I argue in a recent article that introducing change in the MoD and the services is a rocky road. It demands reshaping organisational and managerial structures and is dependent on many internal and external pressures on the defence establishment. The fact that the government has eased bureaucracy and speeded up decision-making in light of the pandemic is a good indication that military policy can become more adaptable.
While most of the pressure has been on the home front, British top brass are equally concerned about preparing for future battles against foreign threats that could emerge after the danger to health is largely over.

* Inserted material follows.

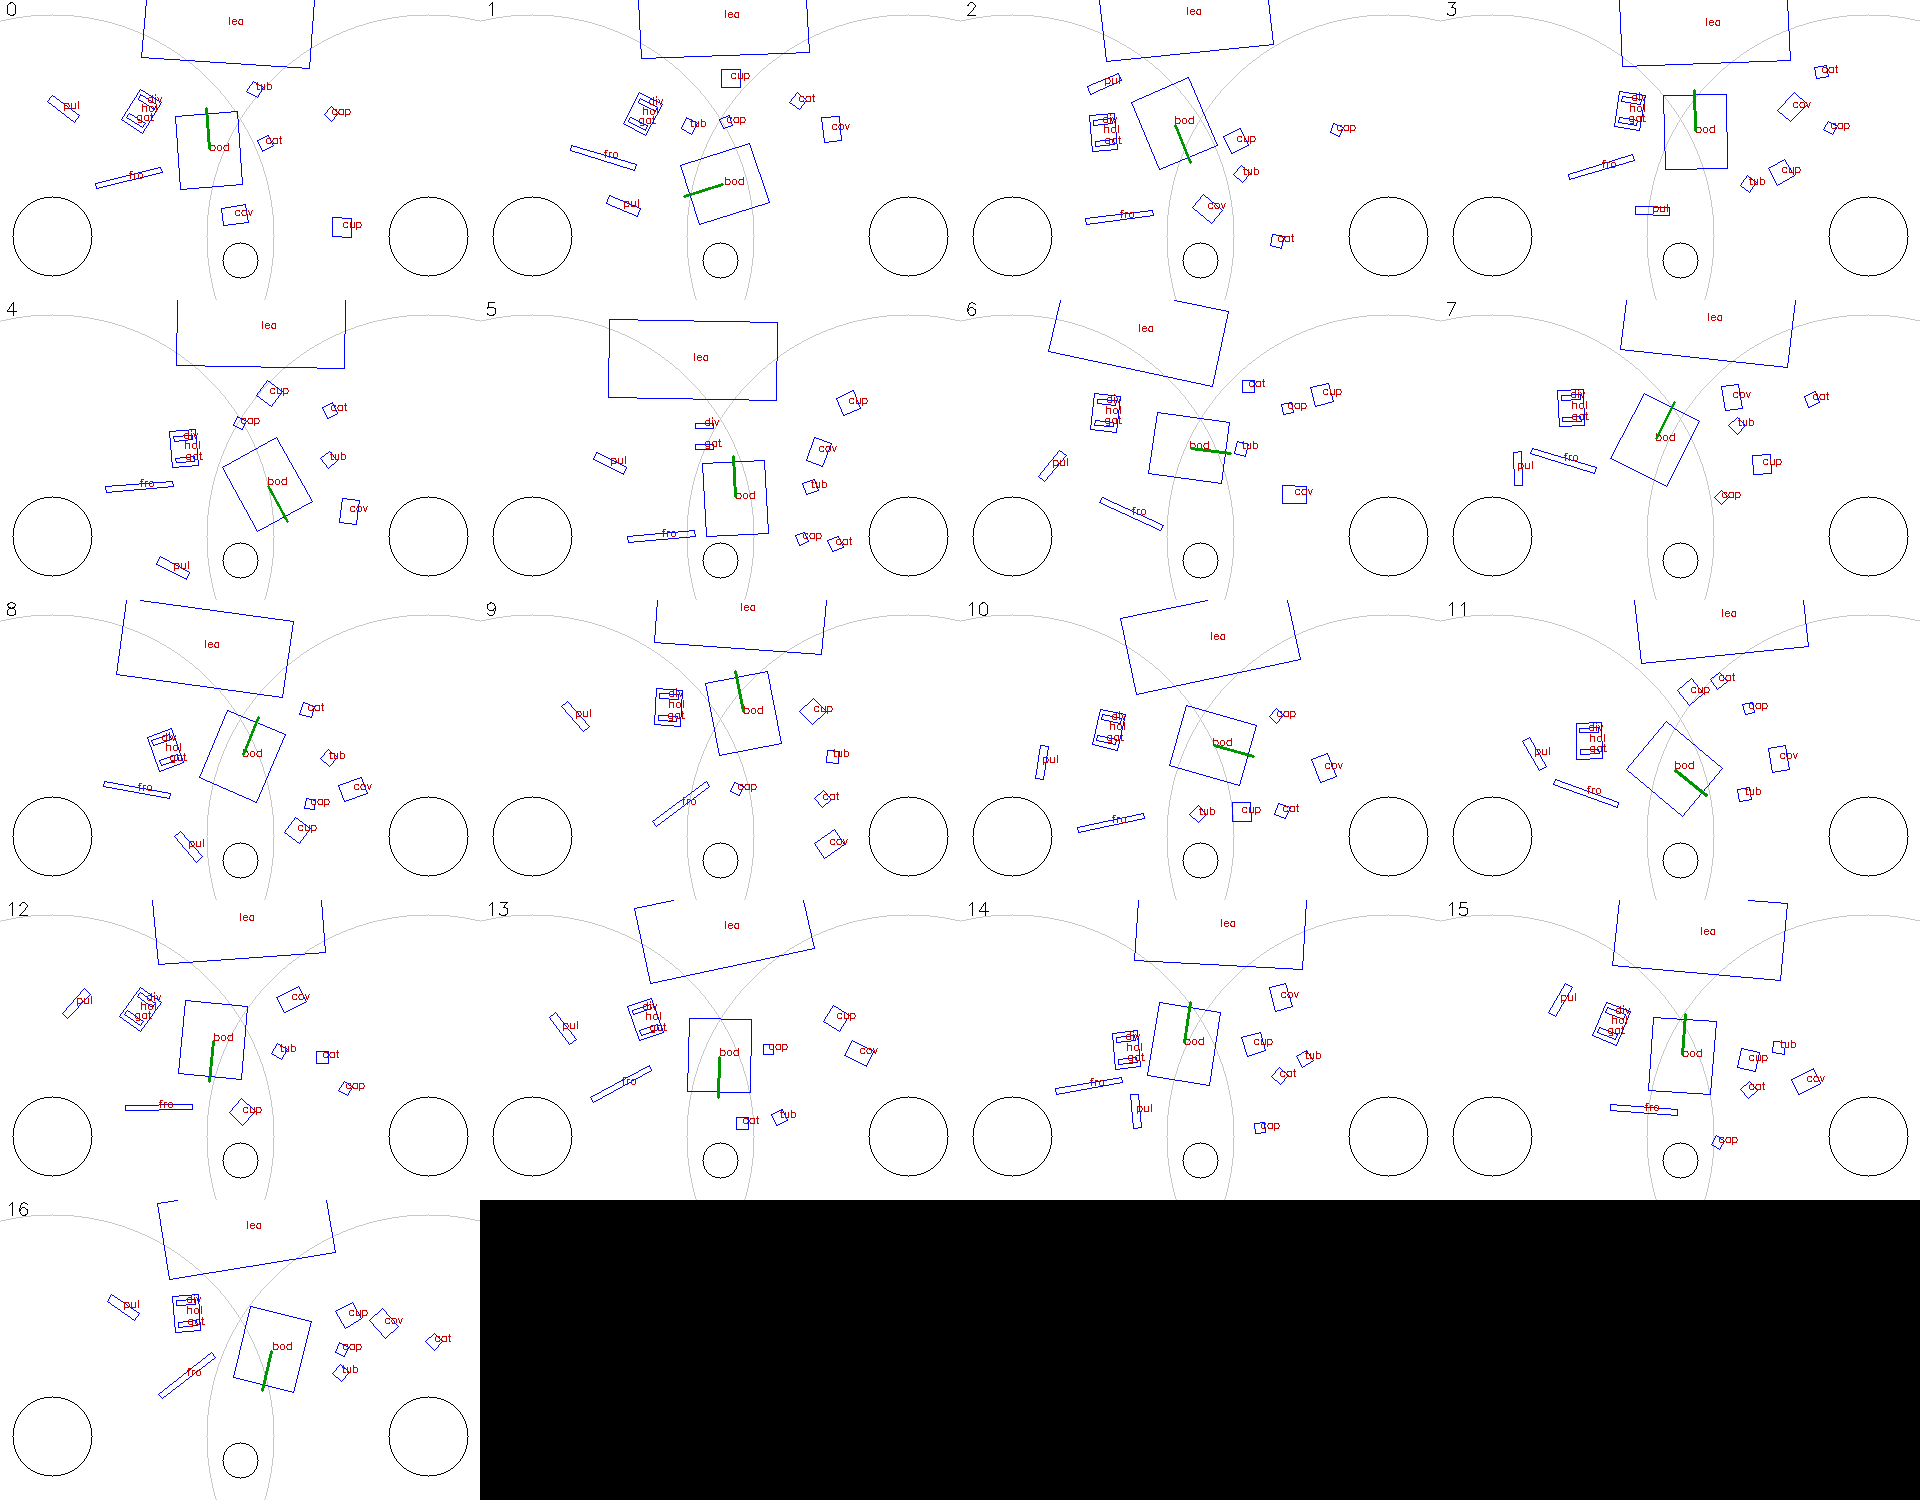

General Sir Nick Carter warned that a post-pandemic world could see political and financial nationalism rise to dangerous levels. Drawing parallels with the period following World War I and the post-1929 recession, Carter warned against some countries isolating and pushing against humanitarian norms and values worldwide.
The Nobel Peace Prize laureate, Mohamed ElBaradei, issued a similar call for states to reconvene their security to include new governance approaches beyond the physical that satisfy development goals on needs such as food, health, education, and employment. Like Carter, ElBaradei commended a global system steered by international cooperation.
It is still too early, however, to say what direct and indirect effects the pandemic will have on British defence policy and the broader Common Security and Defence Policy (CSDP) of the European Union. The pandemic redrew a strategic scenario characterised by austere military expenditure and focused primarily on tackling the most pressing traditional and unconventional security risks. As the world enters a new economic, political and security balance, the challenge for British policymakers remains the same: how to do more with what is already at hand.
This post represents the views of the author and not those of the COVID-19 blog, nor LSE.